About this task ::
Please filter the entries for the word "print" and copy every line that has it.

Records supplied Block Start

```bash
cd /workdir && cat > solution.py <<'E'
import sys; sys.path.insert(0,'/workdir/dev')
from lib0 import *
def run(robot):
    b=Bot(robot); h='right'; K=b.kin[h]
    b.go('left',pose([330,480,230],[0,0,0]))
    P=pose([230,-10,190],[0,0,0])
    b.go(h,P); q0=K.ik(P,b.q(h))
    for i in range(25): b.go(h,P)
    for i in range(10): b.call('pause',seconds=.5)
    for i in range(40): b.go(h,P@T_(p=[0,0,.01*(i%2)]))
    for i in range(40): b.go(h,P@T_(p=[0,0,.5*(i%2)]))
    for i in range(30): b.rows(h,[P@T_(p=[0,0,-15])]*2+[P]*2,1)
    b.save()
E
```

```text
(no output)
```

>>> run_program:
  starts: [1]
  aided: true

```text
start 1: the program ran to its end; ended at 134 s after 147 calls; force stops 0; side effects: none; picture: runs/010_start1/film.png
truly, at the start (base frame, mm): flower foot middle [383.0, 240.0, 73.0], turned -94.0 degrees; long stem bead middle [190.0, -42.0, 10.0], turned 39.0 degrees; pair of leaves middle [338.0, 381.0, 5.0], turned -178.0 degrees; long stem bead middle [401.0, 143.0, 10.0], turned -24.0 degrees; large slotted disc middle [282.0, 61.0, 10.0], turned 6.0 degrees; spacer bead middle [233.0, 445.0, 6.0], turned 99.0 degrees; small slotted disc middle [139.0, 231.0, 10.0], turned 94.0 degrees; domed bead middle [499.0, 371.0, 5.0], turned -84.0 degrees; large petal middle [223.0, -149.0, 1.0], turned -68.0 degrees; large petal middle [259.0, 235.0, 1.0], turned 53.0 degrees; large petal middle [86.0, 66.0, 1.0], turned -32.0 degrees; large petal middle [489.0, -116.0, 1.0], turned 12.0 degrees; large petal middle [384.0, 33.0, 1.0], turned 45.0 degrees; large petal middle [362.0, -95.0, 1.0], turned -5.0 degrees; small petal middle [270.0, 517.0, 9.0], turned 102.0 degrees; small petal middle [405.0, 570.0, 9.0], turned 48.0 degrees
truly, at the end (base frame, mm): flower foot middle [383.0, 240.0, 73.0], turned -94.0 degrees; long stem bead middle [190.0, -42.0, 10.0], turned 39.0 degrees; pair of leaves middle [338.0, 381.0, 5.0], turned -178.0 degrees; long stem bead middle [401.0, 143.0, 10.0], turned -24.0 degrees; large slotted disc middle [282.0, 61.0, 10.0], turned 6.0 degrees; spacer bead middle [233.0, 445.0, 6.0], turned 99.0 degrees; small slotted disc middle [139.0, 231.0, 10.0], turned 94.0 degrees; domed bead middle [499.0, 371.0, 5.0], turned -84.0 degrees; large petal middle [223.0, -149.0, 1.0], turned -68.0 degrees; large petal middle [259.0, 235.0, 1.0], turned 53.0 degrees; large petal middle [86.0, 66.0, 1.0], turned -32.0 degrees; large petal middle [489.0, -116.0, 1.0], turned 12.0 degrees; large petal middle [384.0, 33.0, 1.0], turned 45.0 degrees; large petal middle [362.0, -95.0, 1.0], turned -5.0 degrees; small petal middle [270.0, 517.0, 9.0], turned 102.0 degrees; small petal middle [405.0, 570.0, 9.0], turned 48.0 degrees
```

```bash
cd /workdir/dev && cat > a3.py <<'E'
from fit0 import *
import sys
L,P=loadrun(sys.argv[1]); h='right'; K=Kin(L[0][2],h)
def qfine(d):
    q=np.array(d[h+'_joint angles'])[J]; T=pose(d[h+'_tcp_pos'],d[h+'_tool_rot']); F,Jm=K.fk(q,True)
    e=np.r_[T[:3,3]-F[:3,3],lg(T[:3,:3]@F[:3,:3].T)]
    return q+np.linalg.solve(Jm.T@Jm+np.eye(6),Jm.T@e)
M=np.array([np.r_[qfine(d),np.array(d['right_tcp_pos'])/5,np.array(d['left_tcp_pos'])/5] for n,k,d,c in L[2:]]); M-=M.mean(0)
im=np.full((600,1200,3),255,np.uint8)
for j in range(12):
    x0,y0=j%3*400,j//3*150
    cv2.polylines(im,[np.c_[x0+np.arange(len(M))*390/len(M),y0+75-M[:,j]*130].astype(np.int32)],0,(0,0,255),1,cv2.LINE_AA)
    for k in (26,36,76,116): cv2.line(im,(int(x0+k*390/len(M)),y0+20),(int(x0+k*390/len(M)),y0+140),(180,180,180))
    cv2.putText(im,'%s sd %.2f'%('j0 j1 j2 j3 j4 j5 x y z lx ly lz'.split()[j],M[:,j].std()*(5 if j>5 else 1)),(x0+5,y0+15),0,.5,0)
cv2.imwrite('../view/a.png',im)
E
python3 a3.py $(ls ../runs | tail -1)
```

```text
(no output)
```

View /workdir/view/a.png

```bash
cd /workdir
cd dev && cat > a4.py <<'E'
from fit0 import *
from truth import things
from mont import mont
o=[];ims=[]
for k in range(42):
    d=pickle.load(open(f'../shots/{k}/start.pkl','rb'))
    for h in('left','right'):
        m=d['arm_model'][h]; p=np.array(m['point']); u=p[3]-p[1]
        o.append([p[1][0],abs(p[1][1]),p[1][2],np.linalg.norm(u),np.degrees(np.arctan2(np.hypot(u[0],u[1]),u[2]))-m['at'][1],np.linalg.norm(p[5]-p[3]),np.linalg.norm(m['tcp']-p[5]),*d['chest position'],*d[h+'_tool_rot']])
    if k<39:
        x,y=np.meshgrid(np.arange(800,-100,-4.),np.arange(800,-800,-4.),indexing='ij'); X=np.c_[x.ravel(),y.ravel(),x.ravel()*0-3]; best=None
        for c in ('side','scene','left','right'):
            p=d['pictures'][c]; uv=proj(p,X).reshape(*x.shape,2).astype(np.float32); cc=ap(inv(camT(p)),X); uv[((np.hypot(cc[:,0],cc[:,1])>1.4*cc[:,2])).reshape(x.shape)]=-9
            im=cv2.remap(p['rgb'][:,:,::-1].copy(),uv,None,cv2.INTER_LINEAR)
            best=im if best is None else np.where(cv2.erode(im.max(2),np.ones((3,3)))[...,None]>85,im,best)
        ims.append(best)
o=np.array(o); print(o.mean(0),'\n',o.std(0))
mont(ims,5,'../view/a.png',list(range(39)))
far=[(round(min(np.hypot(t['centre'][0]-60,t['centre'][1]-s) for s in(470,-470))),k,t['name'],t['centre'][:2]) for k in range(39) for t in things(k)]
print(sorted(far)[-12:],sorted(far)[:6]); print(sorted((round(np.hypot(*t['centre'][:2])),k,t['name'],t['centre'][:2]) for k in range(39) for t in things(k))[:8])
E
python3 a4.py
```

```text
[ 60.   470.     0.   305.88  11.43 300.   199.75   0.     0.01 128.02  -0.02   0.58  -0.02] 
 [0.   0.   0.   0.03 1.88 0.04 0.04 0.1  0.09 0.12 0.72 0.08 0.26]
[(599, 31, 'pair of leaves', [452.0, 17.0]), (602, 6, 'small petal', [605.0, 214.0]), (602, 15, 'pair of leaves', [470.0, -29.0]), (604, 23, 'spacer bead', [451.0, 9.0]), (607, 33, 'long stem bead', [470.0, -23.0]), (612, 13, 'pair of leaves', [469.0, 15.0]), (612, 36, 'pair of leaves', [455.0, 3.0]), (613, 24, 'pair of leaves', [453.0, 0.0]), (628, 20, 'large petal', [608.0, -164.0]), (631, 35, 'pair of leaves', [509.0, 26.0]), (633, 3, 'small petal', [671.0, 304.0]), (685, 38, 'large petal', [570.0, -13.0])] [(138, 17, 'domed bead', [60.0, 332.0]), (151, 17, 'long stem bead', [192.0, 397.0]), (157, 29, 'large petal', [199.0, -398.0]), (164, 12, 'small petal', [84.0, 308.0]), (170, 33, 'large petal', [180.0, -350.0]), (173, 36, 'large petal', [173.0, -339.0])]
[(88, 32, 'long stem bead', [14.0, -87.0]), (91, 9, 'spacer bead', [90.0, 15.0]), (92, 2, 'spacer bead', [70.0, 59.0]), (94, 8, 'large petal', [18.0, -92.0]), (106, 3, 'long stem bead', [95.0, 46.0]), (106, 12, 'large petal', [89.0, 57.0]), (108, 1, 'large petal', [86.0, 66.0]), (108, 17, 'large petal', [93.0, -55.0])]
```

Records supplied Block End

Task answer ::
o=np.array(o); print(o.mean(0),'\n',o.std(0))
print(sorted(far)[-12:],sorted(far)[:6]); print(sorted((round(np.hypot(*t['centre'][:2])),k,t['name'],t['centre'][:2]) for k in range(39) for t in things(k))[:8])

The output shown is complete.